Pioen

Column Bollenpraat

Wie een dezer dagen over het Westeinde rijdt, zal het vast niet ontgaan dat het pioenentijd is. Na de tulpen en de alliums is het nu dé bloem om in huis te zetten. De Duitsers noemen hem liefkozend de Pinksterroos (Pfinkstrose). Meestal klopt dat ook wel. De teelt ervan heeft de laatste jaren een enorme boost gekregen, vooral door kwekerslust. De veilingprijzen waren bijna altijd goed. De vervroegde pioenen komen uit Frankrijk en de verlate, bewaarde, bloemen uit de koelcel!
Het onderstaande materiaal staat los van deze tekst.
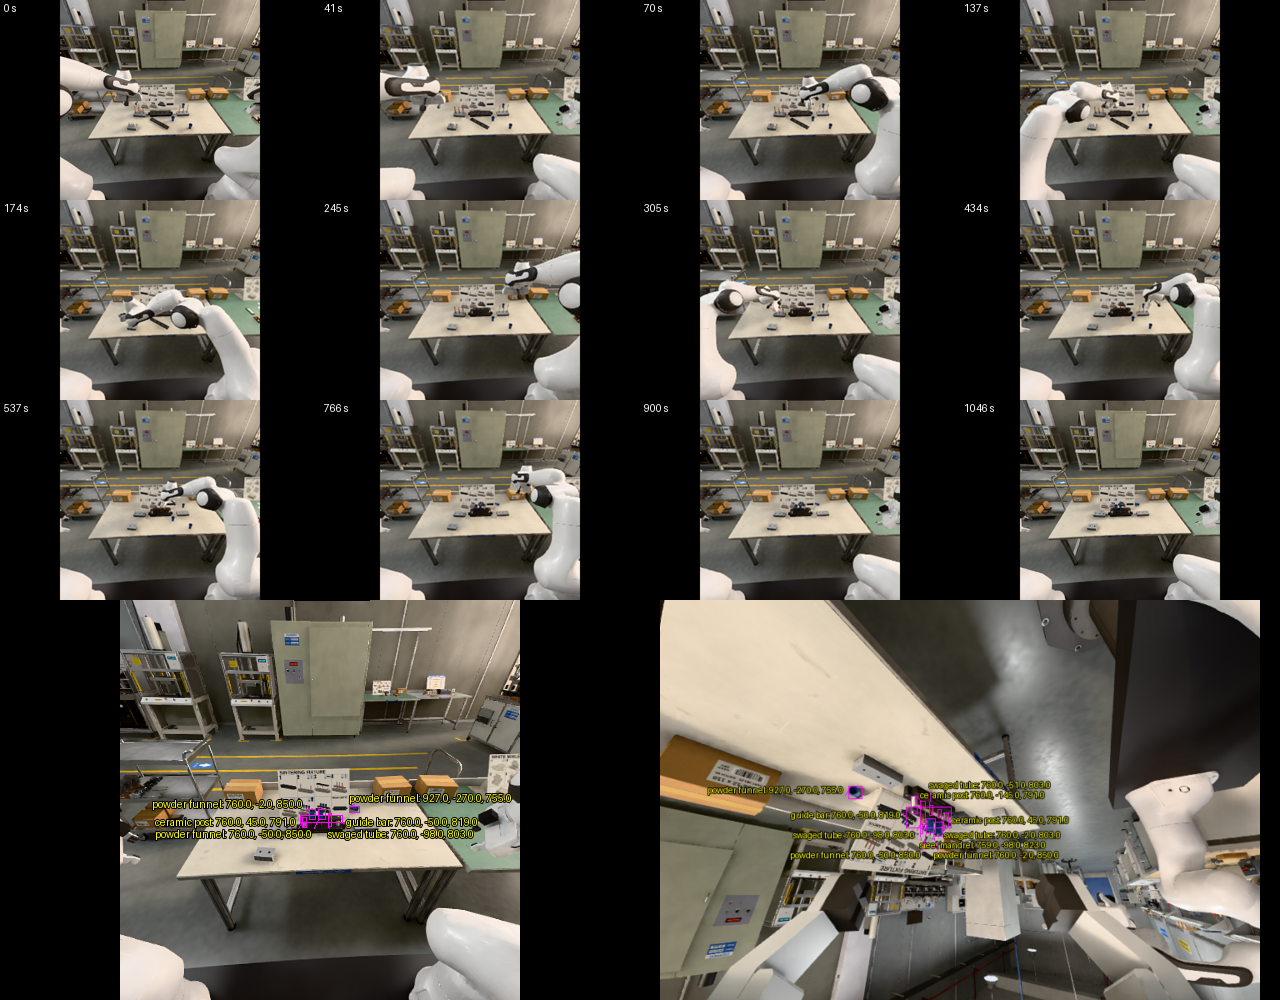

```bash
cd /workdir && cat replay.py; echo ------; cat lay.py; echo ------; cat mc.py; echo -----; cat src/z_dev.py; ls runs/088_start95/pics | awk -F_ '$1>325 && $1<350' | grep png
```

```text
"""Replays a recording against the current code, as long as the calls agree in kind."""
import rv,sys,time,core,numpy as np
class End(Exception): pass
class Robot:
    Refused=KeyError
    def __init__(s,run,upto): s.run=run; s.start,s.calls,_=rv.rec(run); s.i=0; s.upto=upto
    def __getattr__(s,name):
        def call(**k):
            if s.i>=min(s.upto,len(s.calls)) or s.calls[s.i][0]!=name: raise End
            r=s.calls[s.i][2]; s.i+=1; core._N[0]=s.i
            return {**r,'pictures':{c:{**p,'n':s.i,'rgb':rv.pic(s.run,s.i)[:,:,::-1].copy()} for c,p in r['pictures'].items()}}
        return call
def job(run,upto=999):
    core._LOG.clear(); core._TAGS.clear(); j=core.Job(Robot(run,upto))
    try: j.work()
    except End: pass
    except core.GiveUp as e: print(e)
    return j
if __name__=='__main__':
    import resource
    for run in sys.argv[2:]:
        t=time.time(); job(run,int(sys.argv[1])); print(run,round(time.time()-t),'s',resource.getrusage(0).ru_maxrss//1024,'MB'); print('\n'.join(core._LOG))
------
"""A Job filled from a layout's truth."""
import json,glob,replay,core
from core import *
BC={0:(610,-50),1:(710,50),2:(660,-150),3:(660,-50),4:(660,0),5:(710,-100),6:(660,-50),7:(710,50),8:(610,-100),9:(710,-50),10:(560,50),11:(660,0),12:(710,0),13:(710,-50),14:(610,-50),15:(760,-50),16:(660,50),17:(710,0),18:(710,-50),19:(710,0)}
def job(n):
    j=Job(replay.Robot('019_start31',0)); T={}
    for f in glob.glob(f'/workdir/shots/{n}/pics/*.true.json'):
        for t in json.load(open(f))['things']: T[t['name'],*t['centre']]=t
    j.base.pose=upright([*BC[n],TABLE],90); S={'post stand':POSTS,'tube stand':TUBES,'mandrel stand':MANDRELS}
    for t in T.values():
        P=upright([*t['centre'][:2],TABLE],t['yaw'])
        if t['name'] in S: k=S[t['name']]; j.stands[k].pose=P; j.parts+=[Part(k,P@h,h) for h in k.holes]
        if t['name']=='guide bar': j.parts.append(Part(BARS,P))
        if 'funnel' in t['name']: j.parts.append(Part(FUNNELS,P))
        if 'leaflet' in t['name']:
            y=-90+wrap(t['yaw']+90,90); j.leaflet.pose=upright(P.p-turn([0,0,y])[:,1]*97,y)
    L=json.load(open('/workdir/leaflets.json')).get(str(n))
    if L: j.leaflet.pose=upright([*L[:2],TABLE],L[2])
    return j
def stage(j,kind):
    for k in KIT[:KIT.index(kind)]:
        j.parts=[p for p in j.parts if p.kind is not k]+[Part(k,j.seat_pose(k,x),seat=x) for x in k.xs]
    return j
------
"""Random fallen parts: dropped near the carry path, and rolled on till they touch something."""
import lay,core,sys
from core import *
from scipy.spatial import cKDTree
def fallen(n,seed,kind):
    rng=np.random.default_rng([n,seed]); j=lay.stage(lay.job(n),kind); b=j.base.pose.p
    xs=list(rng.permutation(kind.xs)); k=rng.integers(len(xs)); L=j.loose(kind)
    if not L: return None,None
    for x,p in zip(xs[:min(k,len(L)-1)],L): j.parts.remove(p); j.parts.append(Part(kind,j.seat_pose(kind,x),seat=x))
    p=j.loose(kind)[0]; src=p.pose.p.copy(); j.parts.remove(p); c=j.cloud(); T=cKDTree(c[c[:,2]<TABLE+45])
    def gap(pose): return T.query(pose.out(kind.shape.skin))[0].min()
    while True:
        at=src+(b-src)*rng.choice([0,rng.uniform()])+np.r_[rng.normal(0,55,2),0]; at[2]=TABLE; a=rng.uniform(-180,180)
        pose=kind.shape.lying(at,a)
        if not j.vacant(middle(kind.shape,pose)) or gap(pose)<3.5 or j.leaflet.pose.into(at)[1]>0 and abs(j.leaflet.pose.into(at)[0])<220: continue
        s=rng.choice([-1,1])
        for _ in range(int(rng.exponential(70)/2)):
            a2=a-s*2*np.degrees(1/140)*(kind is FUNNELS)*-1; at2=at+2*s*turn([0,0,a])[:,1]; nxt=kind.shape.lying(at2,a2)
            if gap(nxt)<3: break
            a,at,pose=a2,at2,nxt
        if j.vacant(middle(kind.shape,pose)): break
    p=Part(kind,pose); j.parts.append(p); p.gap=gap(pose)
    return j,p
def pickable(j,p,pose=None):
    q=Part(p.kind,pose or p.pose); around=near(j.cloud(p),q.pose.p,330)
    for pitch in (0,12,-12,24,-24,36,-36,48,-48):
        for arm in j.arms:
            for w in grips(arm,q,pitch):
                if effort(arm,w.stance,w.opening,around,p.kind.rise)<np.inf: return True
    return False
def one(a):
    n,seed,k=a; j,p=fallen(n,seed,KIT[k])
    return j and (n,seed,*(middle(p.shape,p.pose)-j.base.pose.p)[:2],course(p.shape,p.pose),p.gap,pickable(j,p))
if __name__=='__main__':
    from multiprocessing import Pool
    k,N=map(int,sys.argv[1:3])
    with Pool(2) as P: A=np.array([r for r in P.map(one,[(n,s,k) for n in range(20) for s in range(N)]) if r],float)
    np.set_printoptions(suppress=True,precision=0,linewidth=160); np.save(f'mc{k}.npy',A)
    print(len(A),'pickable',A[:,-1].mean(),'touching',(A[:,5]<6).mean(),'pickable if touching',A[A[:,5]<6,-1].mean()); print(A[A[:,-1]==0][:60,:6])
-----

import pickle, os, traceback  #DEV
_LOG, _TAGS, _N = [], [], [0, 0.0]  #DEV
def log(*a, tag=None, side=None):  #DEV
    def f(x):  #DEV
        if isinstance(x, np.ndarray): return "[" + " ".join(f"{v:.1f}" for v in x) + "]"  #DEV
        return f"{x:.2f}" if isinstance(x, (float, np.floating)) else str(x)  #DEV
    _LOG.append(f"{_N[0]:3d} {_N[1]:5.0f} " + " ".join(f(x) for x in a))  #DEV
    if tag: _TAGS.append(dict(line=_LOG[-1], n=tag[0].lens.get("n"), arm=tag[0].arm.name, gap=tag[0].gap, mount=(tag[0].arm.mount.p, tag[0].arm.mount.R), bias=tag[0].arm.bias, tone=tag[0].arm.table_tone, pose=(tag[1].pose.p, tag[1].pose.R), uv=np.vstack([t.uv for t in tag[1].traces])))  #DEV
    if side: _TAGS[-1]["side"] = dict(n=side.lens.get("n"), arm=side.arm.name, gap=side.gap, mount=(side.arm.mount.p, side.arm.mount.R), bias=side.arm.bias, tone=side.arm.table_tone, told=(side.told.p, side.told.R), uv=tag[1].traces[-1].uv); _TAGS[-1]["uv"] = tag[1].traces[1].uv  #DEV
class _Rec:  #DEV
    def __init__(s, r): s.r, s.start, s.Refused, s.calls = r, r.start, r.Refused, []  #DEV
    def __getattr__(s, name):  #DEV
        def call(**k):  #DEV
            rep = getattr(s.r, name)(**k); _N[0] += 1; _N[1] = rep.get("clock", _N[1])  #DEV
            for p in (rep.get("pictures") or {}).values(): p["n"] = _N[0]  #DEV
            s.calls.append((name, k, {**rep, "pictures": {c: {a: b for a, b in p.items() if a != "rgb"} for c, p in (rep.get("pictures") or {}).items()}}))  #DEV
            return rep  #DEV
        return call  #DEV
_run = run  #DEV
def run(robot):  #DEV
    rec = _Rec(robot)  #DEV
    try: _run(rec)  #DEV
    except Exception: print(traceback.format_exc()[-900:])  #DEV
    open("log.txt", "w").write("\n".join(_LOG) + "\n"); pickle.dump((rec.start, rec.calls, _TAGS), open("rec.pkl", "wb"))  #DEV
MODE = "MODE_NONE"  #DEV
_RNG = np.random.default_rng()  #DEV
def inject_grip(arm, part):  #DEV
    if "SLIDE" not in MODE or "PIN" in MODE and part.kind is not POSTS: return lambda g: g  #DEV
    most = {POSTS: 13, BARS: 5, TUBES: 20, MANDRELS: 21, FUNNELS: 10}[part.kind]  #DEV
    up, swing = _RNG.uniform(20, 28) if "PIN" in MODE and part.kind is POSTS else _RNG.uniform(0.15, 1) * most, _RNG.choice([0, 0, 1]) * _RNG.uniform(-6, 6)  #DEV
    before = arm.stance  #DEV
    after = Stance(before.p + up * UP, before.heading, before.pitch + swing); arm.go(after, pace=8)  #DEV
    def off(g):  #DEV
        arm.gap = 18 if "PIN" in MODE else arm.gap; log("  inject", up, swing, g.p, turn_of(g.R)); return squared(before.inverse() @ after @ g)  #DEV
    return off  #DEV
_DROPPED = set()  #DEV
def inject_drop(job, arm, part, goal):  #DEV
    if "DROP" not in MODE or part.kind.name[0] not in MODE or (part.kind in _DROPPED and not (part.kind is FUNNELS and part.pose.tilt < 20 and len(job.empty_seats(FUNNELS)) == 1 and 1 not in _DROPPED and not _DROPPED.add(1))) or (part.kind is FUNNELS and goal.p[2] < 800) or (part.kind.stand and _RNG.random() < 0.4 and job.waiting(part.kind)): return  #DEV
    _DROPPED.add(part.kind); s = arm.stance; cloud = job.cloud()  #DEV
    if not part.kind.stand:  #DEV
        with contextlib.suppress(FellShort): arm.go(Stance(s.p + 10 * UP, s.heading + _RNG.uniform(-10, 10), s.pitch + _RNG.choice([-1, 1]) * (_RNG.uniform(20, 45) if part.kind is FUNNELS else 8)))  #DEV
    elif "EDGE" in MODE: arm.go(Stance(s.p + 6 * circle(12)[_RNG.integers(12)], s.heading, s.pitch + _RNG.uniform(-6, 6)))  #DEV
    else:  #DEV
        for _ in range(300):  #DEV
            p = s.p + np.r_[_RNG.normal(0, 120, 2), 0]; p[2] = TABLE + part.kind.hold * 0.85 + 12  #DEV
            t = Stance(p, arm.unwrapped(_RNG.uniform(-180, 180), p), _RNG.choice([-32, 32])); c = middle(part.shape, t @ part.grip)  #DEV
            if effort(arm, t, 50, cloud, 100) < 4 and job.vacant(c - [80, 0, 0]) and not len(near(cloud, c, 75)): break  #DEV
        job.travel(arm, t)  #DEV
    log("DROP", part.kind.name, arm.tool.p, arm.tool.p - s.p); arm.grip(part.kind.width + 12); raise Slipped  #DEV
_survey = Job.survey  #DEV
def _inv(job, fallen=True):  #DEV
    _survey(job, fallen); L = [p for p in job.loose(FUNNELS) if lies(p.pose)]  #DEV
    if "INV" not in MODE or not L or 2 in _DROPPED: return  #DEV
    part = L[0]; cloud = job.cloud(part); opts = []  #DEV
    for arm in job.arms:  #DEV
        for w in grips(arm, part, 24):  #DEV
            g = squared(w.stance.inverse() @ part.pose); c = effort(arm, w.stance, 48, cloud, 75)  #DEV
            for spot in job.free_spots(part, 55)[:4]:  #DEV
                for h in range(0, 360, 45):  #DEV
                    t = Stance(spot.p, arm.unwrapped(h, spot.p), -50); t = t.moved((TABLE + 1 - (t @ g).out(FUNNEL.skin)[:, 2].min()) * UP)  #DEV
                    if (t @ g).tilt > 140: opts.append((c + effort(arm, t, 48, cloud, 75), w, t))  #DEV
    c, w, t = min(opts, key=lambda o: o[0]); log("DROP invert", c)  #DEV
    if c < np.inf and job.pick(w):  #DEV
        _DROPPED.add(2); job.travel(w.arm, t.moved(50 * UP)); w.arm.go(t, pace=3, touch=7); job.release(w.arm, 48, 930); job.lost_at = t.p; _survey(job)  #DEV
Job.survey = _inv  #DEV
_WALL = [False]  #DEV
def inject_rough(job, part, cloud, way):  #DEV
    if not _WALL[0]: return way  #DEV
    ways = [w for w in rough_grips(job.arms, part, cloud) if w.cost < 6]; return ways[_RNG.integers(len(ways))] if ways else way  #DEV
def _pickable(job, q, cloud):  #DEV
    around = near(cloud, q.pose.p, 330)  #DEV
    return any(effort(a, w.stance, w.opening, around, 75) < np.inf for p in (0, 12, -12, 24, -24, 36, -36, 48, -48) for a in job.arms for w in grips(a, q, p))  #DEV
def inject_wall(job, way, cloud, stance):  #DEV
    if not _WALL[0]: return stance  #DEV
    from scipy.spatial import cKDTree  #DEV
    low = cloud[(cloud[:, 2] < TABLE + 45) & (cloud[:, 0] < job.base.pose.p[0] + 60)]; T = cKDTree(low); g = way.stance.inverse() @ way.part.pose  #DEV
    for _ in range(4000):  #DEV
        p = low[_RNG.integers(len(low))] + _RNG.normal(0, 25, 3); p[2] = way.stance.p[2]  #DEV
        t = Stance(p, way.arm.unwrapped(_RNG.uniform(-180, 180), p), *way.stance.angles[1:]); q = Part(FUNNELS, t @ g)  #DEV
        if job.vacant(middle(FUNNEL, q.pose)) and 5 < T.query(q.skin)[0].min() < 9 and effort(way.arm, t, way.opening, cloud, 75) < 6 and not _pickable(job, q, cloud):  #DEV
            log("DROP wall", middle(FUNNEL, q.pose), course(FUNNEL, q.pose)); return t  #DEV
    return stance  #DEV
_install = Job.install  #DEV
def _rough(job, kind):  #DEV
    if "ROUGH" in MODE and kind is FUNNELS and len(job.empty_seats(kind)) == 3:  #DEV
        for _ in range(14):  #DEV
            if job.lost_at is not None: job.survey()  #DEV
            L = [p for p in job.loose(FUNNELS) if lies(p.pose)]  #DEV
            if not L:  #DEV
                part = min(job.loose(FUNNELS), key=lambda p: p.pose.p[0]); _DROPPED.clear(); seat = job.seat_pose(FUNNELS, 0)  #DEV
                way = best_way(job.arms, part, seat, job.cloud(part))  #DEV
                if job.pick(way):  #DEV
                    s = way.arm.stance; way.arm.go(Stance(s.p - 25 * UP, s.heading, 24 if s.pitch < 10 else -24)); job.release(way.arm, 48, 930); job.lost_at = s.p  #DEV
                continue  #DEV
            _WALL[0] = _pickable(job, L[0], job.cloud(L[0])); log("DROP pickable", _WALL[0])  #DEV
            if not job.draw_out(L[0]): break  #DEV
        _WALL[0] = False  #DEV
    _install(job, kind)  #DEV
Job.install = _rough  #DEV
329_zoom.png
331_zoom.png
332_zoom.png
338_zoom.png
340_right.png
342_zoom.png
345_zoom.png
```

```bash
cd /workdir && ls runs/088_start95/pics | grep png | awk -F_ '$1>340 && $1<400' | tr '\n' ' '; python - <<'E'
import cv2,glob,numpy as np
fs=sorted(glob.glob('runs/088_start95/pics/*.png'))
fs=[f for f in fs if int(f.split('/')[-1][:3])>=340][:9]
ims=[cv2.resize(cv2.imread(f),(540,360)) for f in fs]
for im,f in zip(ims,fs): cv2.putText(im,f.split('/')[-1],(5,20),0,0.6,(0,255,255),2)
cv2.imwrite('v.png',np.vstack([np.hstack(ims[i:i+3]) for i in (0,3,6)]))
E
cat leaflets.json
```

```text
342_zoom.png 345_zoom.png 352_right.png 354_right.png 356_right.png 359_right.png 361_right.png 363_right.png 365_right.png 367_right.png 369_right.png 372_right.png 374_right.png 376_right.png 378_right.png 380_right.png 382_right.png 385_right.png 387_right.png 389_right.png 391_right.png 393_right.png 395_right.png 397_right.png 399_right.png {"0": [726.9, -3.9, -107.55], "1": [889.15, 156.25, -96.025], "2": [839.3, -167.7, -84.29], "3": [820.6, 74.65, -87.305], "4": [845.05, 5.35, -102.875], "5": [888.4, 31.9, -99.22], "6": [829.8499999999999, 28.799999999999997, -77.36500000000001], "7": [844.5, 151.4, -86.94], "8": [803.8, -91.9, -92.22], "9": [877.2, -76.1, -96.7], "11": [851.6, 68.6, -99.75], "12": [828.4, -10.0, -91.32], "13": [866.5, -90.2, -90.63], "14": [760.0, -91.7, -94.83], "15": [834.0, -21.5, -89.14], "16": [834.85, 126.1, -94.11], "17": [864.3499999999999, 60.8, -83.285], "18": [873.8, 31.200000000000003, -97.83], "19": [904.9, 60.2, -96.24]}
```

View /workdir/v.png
Ook het sortiment is enorm uitgebreid. Vroeger was er bijna uitsluitend de rose, dubbele Sarah Bernard. Nog steeds onverwoestbaar. Maar nu zijn er ook Amerikaanse soorten bijgekomen die zo groot worden als een theepot. Dan moeten ze wel heel rijke teeltgrond tot hun beschikking hebben. Zware grond in b.v. West-Friesland, Drenthe of de Haarlemmermeer. Veel wind, daar kan de pioen niet goed tegen en zilte zeelucht hebben ze ook een hekel aan. Ook essentieel is een voldoende koude winter. De planten moeten vroeg in het najaar gescheurd worden om ze vóór de winter opnieuw uit te planten.

Wist u dat er een geneeskrachtige pioen is (P.officinalis)? Het wortelsap is pijnverdovend. Ook zijn er pioenen die heerlijk geuren. Vraag naar de witte Duchenne de Nemours. Boompioenen zijn al heel oud. Ze staan op Chinese schilderijen en op Chinees porselein. Duidelijk herkenbaar. Komt u ooit een keer in Peking, ga dan naar het Paleis van de Hemelse Vrede; de tuin staat er vol met Boompioenen. De teelt van pioenen nu, in Holland, heeft wat last van de z.g. varkenscyclus: steeds meer totdat er overproductie is. Treurt u er vooral niet om, ook na Pinksteren kunt u nog volop genieten van het overvloedige aanbod van de Pfinkstrosen!